After seeing only a few select people for so long, I admit it took some time and encouragement to warm up to the idea of being in a public communal space again. But in the end, thankfully, we decided to go. Along with a strange and enjoyable film, we also discovered a niche event filled with an IRL community of weird movie aficionados adjacent in many ways to Joe Bob’s Mutant Fam. 

Nestled into Toronto’s Junction neighbourhood, the movie was held in a unique and cozy cyberpunk-themed bar known as See-Scape. Past the unassuming exterior, we entered to find a whole other world within. As Joe Bob Briggs has said, science-fiction – particularly the classics – and horror tended to go hand in hand. The cool and quirky See-Scape blends genres in both its aesthetic and purpose: the main floor has good food and drinks alongside board and video games, while the upper level features a patio, second bar, and versatile space that is intermittently a stage/dance floor as well as a theatre of the absurd.

This is, fittingly, where Killer B Cinema, a recurring film event running the first Friday of every month, resides.
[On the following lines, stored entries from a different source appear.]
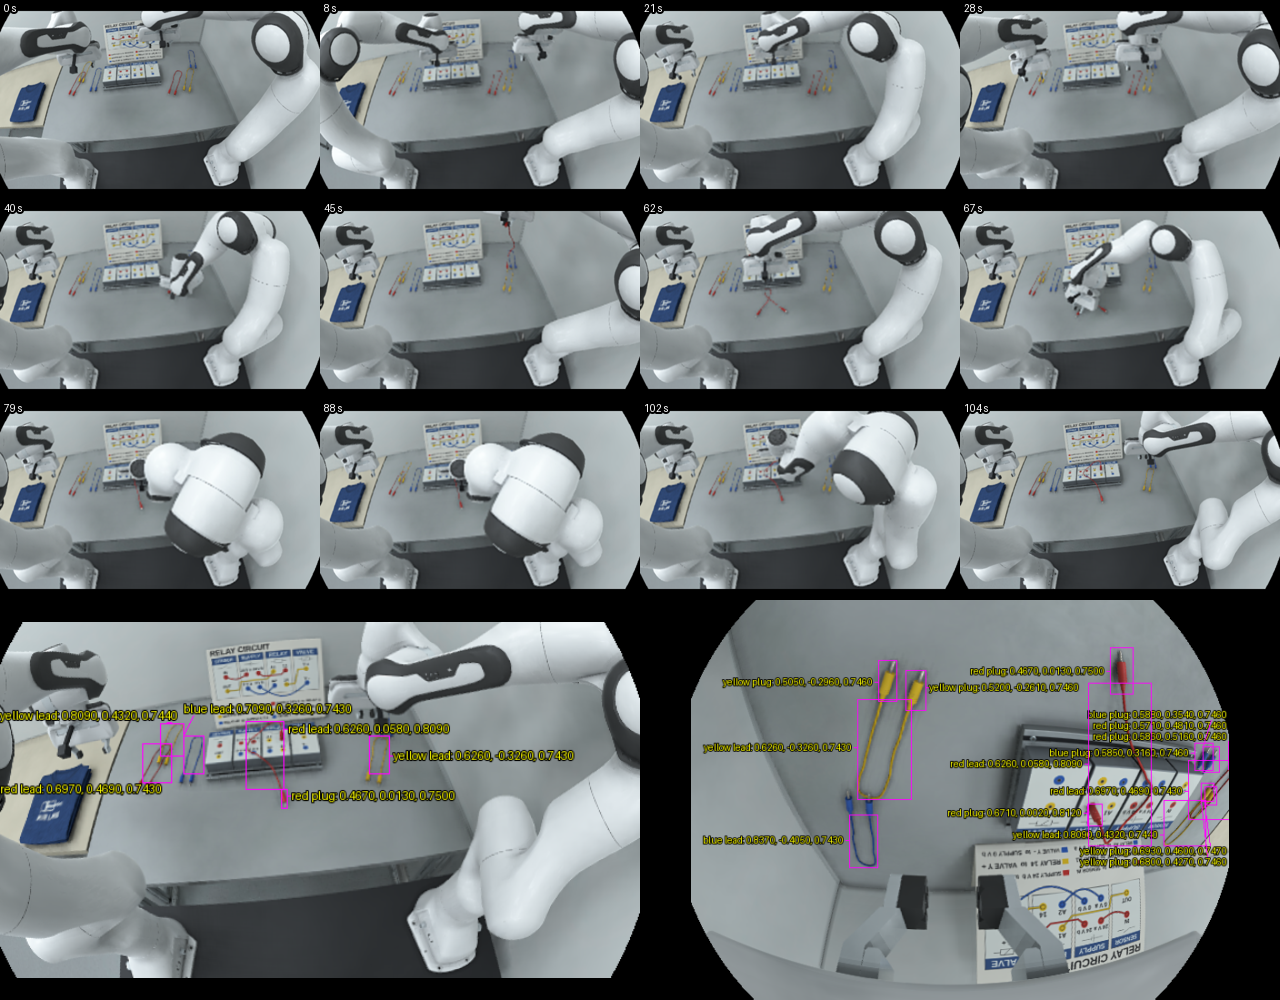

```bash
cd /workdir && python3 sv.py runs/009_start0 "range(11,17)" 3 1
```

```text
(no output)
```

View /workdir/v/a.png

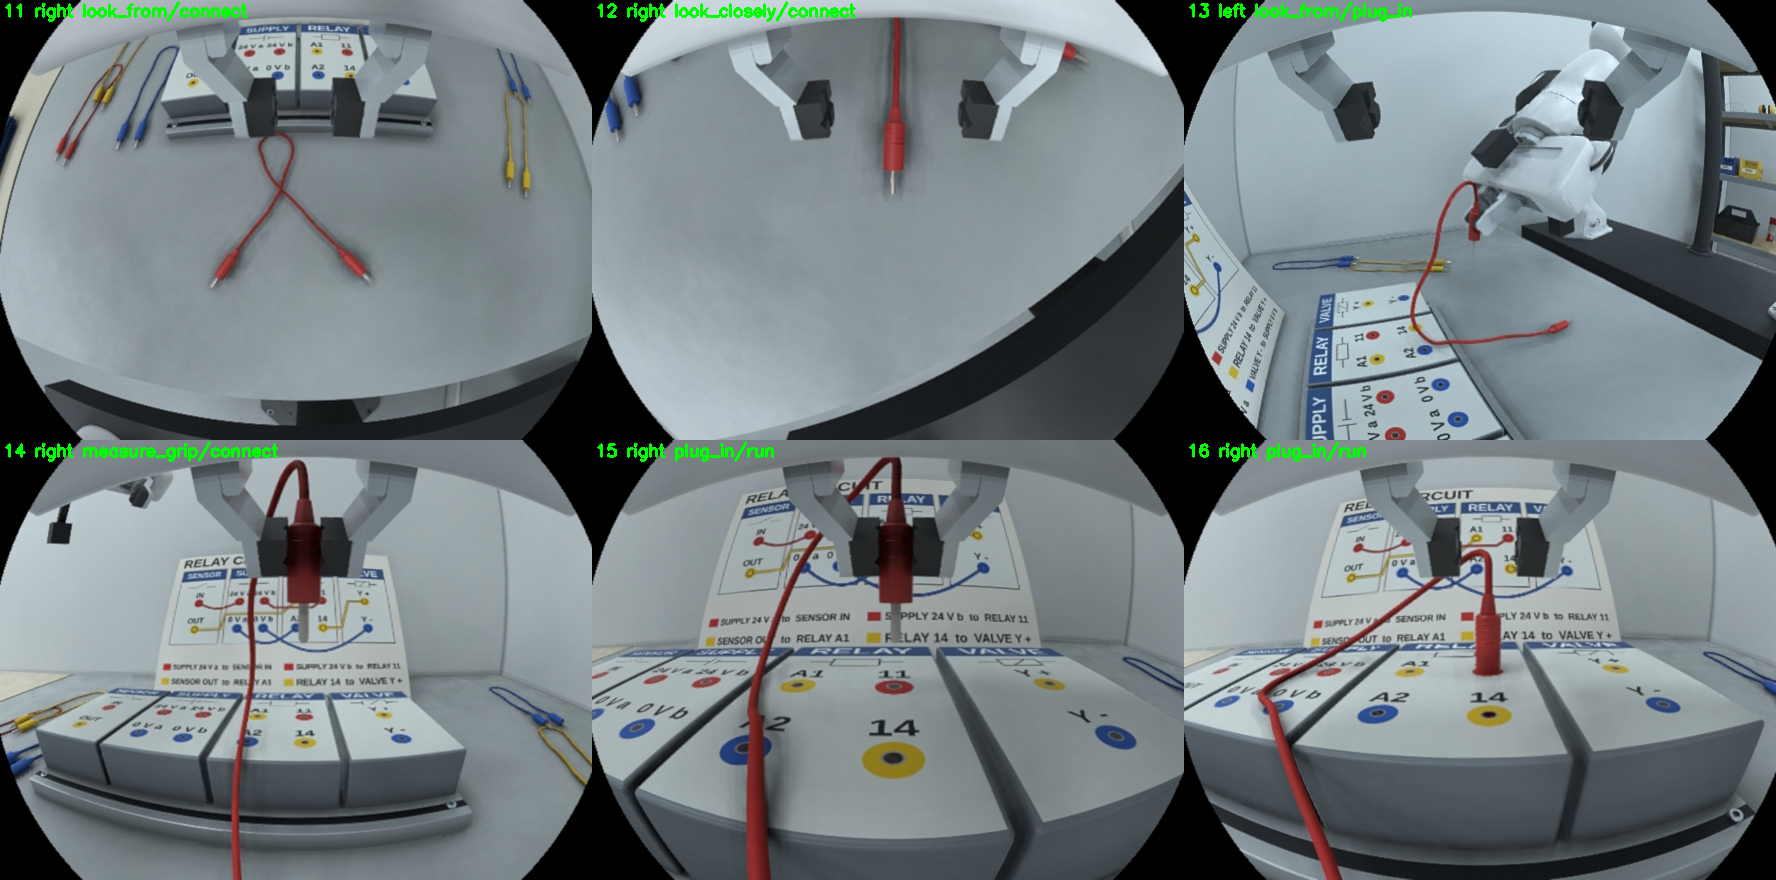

The B films selected, restored, subtitled, and shown by Lizzie Violet and Zoltan Du Lac run the gamut between strange international versions of familiar films like Cellat! (Turkish Death-Wish), Aysecik in the Land of the Magic Dwarves (AKA the Turkish Wizard of Oz), Pape Gudia (a Bollywood reinvention of Chucky), a North Korean propaganda film Hong Kil-dong, the vintage sci-fi spectacle Earth Vs. The Flying Saucers, and first for us, the strangely spliced and endlessly entertaining Filipino film Zuma. And then in October, 2023, we were treated to a classic: Eugenio Martin’s Horror Express.

I first heard about the film from a Creepshow episode called “Night of the Living Late Show,” in which a man recreates the 1972 horror movie in a virtual reality simulation so that he can live out his childhood interacting with facsimiles of Christopher Lee and Peter Cushing, and later sleep with the Countess. The episode, with the protagonist’s death within the Night of the Living Dead simulation due to the machinations of his jealous wife, was excellent, but that wasn’t good enough for me. I needed to see the film for myself. And I did. A few times. I’ve reviewed Horror Express before on Letterboxd. However, I gained a new appreciation and perspective of the film after seeing it at Killer B. 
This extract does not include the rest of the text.